Give them a comfortable bed
Make sure your cat has a comfortable bed with plenty of blankets where they can cozy up. Put the bed somewhere accessible so you can check on your cat throughout the day. You should also make sure to wash your cat’s bedding frequently so it stays clean.
Clean your cat as needed
Many cats have trouble grooming themselves during the end of their life. If this is happening to your pet, take steps to keep them clean. This could include wiping them down with a wet wipe or giving them a full bath.
Give your cat as much love and attention as you can
You and your cat have a special bond, so they will really benefit from having you by their side during this difficult time. Be very gentle with them and make sure to show them as much love as you can – they’ll feel safer and happier knowing that you’re right there.
Deciding it’s Time to Say Goodbye
When you notice any of these signs, make sure to contact your vet right away. Many of the signs of ‘old age’ are actually signs of disease – and they can be managed if caught early enough.
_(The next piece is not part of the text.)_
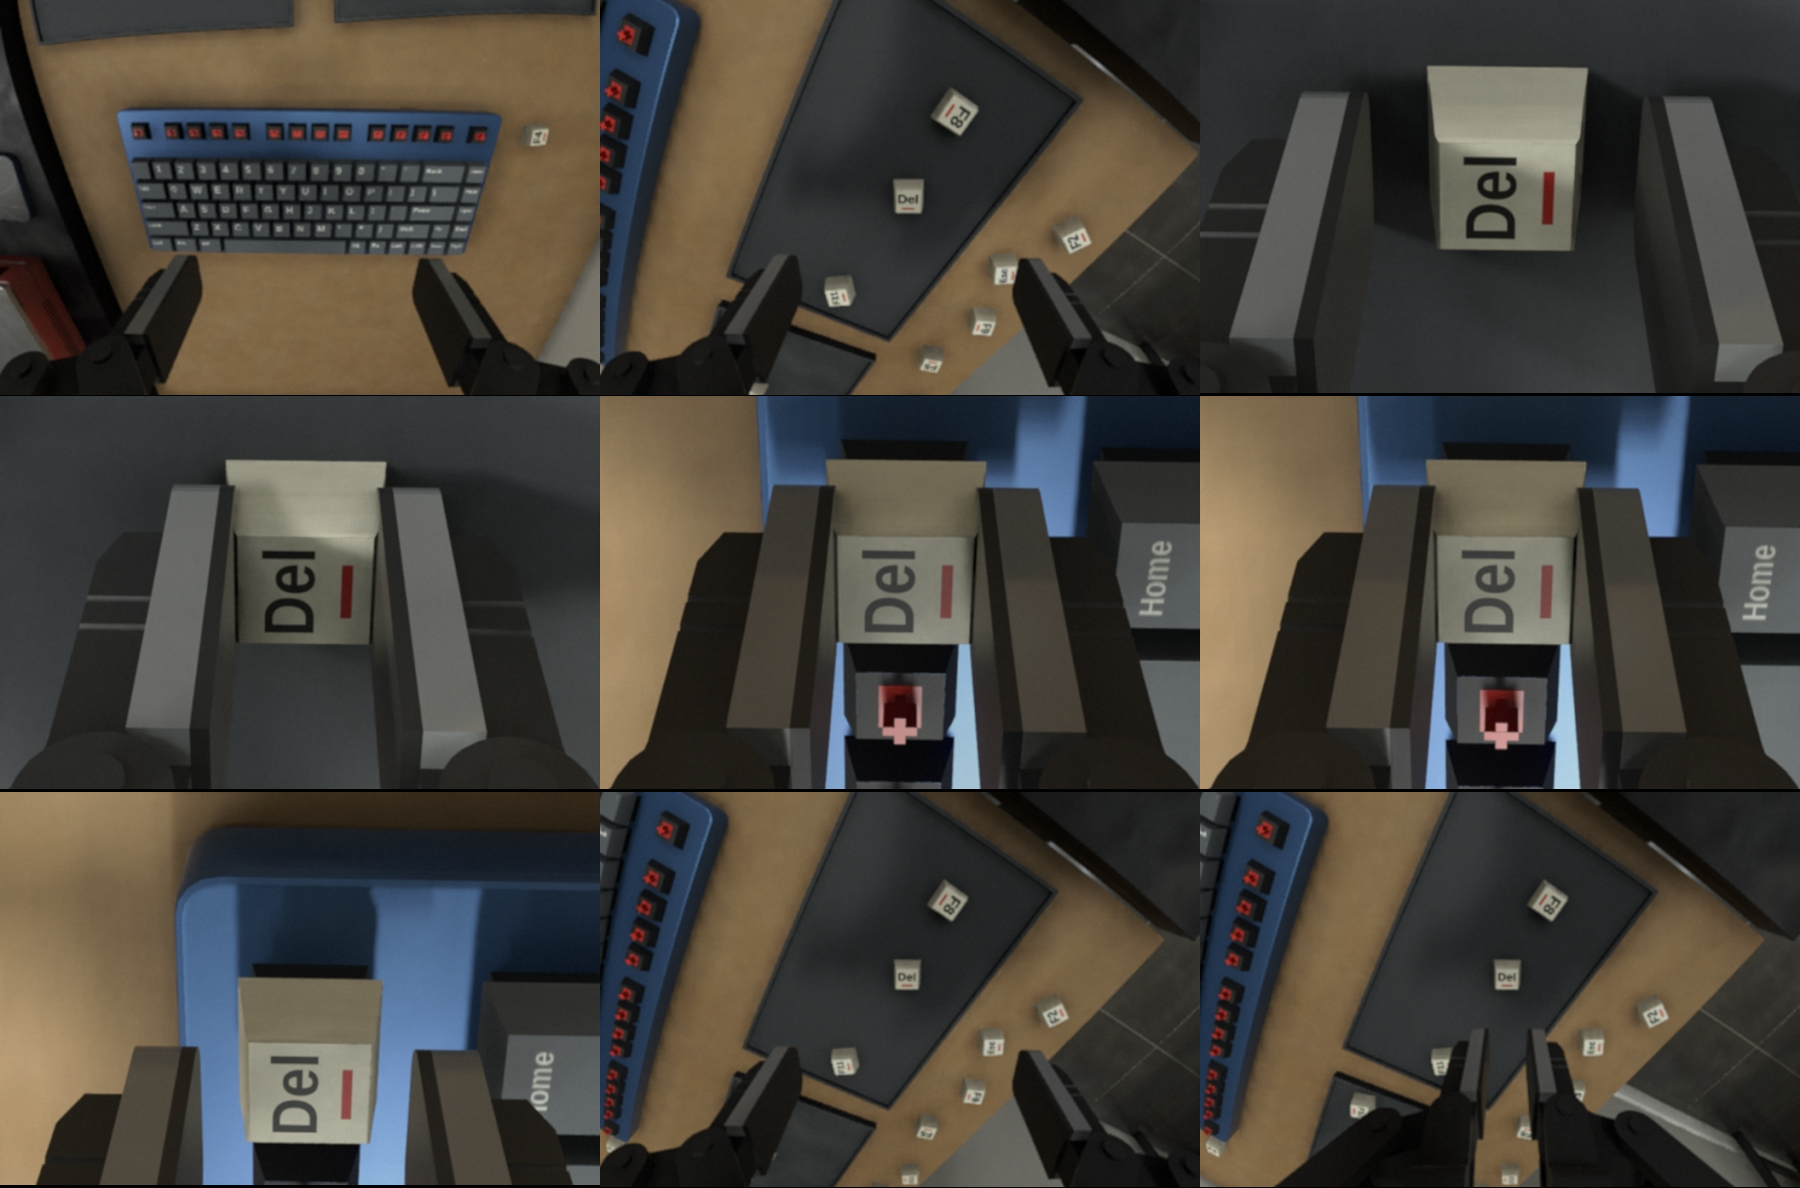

Your vet is the best person to talk to to determine if anything can be done to make your cat more comfortable. If you can’t bring your cat into the vet, contact them over the phone to get advice on next steps. Your vet can tell you how to most effectively care for your cat, as well as your options as your cat reaches the end of their life.
Remember, although most people want their cats to pass away peacefully at home, this rarely happens. Since you don’t want your cat to be ill or in pain in their final days, it’s essential that you talk to your vet regularly to ensure your cat is still comfortable. They may even be able to book a mobile hospice nurse or vet to help you care for your cat.
It’s so difficult to say goodbye to a beloved pet, so be sure to give yourself time to grieve too. Bereavement counsellors are available that can help you to come to terms with the loss of your pets.